The only head above the crowd is that of Muammar Gaddafi. The Atlantic Alliance has a fixation on Gaddafi. Is he not the "Father of the Nation"? By eliminating him, they would destroy the principle of authority in Libyan society, which would instantly slide into an Iraqi-like scenario and plunge into chaos. But, unlike the Iraqi precedent, the tribal structure and the horizontal organization of power would endure. Even if torn by internal conflicts, the Libyan people remain an organic entity in the face of the foreign invasion. Not only would this not solve any military problem, but would blur the delimitations of the theater of operations; the war would inevitably expand to North Africa as well as to southern Europe. Finally, killing Gaddafi would probably be the worst option.

In the absence of any suitable strategy, the Atlantic Alliance reverted to the old reflexes of US military culture, those of the Korean and Vietnam Wars: to make life impossible for the population so that it will turn against its "Guide" and finally topple him. Thus, since the beginning of Ramadan, NATO has strengthened the naval blockade to cut the gasoline and food supplies; bombarded power plants and water supply systems; destroyed the agricultural cooperatives, the small fishing ports and the covered markets.

In short, the actions of the Alliance run counter to what the U.N. Security Council and certain Member State parliaments demanded: instead of protecting the civilian population against a tyrant, it is bent on terrorizing civilians to get them to rise against the leader they support.

This strategy is expected to continue until the end of Ramadan.
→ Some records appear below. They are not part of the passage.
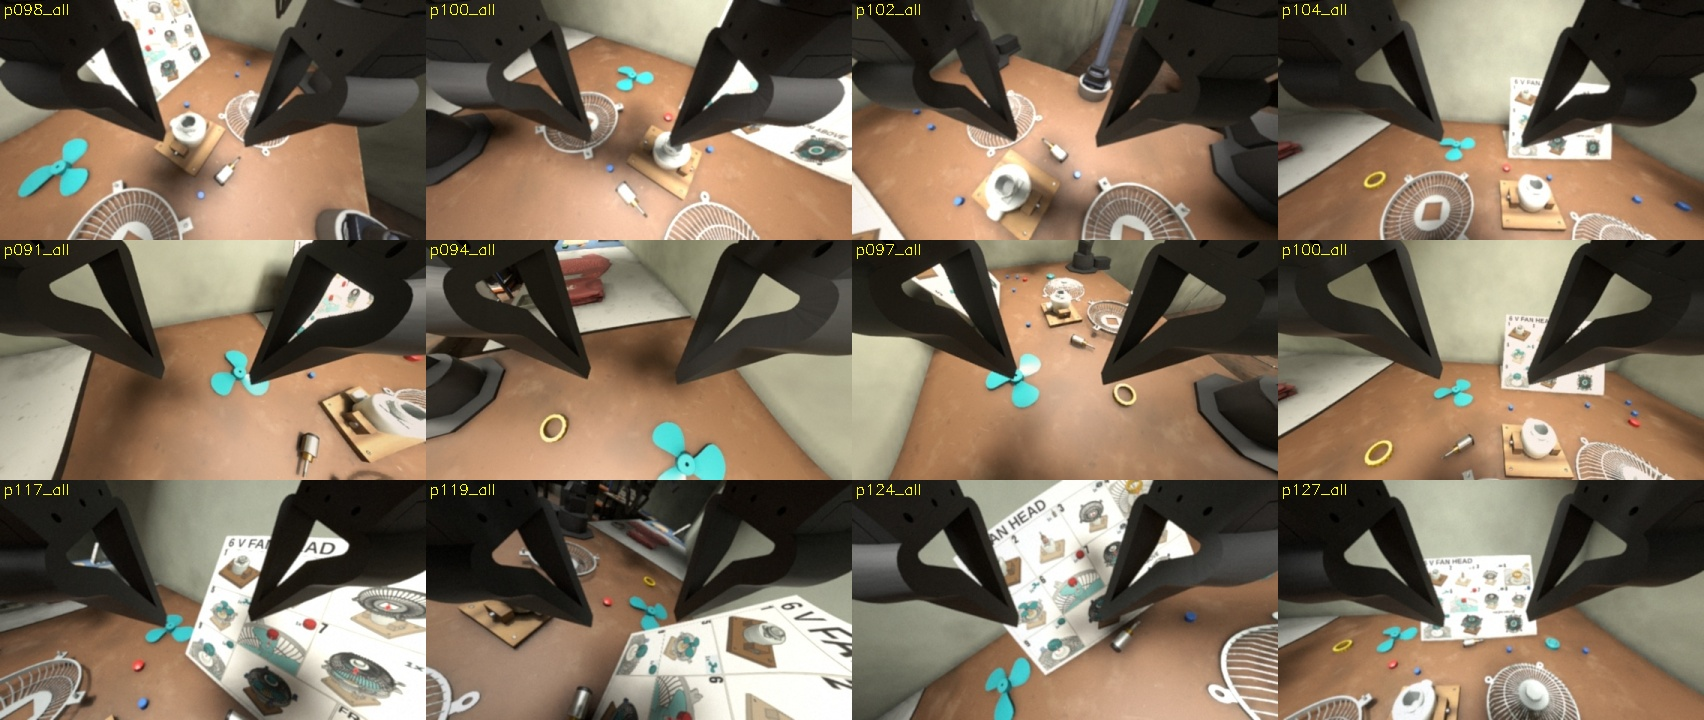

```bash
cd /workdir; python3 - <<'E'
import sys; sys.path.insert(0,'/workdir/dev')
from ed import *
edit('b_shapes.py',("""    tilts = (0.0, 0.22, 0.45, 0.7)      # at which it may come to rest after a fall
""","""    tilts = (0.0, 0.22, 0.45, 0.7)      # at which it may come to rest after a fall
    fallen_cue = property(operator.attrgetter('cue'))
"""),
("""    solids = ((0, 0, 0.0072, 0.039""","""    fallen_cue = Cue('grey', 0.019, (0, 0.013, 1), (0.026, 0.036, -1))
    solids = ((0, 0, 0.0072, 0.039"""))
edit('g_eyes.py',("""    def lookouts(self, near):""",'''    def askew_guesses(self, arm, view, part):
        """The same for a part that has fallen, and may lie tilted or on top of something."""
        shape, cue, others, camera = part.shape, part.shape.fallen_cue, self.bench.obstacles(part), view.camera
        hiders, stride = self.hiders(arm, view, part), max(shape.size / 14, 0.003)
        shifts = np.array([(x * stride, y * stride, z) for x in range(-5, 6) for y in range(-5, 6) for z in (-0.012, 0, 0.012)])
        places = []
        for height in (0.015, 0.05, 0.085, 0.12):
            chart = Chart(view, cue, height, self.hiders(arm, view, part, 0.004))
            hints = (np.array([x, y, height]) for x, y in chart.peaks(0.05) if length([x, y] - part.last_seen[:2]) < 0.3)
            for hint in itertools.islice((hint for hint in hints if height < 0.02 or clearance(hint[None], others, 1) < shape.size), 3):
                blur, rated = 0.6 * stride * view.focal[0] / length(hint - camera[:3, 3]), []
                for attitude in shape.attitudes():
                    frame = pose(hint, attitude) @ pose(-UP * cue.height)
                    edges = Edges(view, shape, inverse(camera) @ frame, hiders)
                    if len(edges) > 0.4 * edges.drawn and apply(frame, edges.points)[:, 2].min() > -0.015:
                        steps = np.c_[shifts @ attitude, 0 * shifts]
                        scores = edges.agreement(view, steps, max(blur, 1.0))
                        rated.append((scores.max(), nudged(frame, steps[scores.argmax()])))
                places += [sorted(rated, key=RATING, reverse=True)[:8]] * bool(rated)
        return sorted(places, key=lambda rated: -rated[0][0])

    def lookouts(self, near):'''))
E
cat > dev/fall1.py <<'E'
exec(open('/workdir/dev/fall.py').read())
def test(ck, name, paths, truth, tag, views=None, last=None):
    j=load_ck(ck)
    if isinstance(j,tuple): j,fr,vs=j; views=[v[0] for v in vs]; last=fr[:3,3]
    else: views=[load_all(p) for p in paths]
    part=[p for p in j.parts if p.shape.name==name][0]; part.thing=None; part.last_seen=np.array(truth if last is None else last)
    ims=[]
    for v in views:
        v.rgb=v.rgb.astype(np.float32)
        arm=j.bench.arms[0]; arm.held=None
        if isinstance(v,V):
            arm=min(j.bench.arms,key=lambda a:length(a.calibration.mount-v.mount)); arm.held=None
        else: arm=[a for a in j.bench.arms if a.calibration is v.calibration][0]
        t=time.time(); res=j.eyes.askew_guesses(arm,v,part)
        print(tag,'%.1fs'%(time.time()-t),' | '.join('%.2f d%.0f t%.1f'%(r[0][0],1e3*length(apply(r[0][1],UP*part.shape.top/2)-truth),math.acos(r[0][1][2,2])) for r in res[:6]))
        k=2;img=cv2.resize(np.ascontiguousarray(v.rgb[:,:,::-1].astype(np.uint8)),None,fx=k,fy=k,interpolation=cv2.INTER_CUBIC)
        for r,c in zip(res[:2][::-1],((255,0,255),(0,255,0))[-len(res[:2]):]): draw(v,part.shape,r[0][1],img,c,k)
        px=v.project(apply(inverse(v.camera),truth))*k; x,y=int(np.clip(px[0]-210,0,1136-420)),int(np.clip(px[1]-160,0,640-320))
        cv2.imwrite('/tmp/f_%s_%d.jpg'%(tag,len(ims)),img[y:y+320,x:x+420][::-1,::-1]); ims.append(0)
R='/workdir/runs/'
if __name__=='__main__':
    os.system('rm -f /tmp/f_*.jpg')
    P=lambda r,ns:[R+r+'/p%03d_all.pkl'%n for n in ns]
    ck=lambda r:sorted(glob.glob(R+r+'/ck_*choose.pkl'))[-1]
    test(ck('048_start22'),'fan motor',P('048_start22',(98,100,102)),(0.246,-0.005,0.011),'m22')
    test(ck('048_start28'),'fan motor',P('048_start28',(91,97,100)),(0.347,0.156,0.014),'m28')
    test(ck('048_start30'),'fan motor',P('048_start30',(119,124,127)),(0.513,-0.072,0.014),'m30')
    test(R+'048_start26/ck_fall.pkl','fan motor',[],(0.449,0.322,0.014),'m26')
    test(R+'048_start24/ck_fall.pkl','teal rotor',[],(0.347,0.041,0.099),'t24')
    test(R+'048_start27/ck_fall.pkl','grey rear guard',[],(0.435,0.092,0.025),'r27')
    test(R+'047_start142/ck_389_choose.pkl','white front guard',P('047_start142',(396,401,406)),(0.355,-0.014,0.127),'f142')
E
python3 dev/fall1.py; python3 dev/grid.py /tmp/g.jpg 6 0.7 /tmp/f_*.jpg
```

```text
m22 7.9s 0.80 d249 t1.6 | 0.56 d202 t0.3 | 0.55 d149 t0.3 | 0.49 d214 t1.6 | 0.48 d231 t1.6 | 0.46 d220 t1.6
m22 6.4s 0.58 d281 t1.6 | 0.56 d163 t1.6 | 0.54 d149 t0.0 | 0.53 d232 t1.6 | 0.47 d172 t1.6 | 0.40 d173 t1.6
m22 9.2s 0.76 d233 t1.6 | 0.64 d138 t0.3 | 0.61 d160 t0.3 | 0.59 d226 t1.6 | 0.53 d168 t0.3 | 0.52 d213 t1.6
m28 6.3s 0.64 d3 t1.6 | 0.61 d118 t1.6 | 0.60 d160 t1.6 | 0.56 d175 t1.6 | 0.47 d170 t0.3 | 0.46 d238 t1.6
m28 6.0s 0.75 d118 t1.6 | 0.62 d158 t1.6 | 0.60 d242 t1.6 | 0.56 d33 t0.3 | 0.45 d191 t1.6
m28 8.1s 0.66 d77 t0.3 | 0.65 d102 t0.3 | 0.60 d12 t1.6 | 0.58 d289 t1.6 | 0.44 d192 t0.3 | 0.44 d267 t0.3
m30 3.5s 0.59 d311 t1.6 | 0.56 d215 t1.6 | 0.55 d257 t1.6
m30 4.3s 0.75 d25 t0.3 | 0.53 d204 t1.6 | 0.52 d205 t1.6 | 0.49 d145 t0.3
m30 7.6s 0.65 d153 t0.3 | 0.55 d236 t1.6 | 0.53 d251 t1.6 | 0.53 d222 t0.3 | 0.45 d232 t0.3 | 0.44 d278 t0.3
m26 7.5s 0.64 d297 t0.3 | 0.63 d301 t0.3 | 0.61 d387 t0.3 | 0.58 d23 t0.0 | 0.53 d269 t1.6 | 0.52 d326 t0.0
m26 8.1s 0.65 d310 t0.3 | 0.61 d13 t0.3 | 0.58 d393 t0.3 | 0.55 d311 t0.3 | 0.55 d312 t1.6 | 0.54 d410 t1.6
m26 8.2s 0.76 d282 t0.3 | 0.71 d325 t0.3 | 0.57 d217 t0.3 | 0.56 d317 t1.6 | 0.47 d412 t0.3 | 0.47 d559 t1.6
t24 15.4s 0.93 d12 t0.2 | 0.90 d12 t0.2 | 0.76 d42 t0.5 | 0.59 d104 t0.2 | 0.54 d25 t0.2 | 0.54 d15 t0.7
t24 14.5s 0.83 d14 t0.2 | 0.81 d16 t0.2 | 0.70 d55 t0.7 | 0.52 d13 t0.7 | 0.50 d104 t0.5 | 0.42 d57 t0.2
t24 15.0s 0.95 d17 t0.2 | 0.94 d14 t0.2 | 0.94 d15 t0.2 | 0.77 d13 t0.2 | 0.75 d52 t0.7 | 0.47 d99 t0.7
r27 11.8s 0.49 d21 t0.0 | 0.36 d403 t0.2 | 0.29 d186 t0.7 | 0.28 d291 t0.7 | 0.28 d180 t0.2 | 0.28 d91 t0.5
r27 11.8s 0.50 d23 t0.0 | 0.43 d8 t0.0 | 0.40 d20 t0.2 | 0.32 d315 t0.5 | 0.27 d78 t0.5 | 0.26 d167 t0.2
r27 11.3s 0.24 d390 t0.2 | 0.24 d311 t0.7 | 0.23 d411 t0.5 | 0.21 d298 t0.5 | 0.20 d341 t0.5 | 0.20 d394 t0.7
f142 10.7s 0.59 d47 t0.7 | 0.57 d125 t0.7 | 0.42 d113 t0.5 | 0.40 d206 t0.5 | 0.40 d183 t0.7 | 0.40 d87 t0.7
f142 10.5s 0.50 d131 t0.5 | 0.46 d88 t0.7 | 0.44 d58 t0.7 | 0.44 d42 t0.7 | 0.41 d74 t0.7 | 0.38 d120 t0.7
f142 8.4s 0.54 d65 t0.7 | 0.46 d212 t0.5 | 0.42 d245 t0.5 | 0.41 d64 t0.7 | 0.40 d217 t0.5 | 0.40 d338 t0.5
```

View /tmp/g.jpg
The Alliance will then have three weeks left to try and score a significant victory before the clock strikes twelve: on September 19th, the United Nations General Assembly will meet in New York and could demand explanations about the ongoing operation, note the incapacity of the Security Council to restore the peace, and impose its own recommendations.

In preparation for the resumption of ground fighting in early September, NATO is arming the Misrata rebels and clearing the road they will use to seize Zlitan. With France once again refusing to deliver weapons, Qatar has obliged by freighting them by plane, despite the UN embargo. On the night of 8 to 9 August, the Alliance cleaned up Majer hill, which could serve as an outpost to defend Zlitan. In the process, it bombed farms and tents where twenty displaced families were sheltered, killing 85 people including 33 children.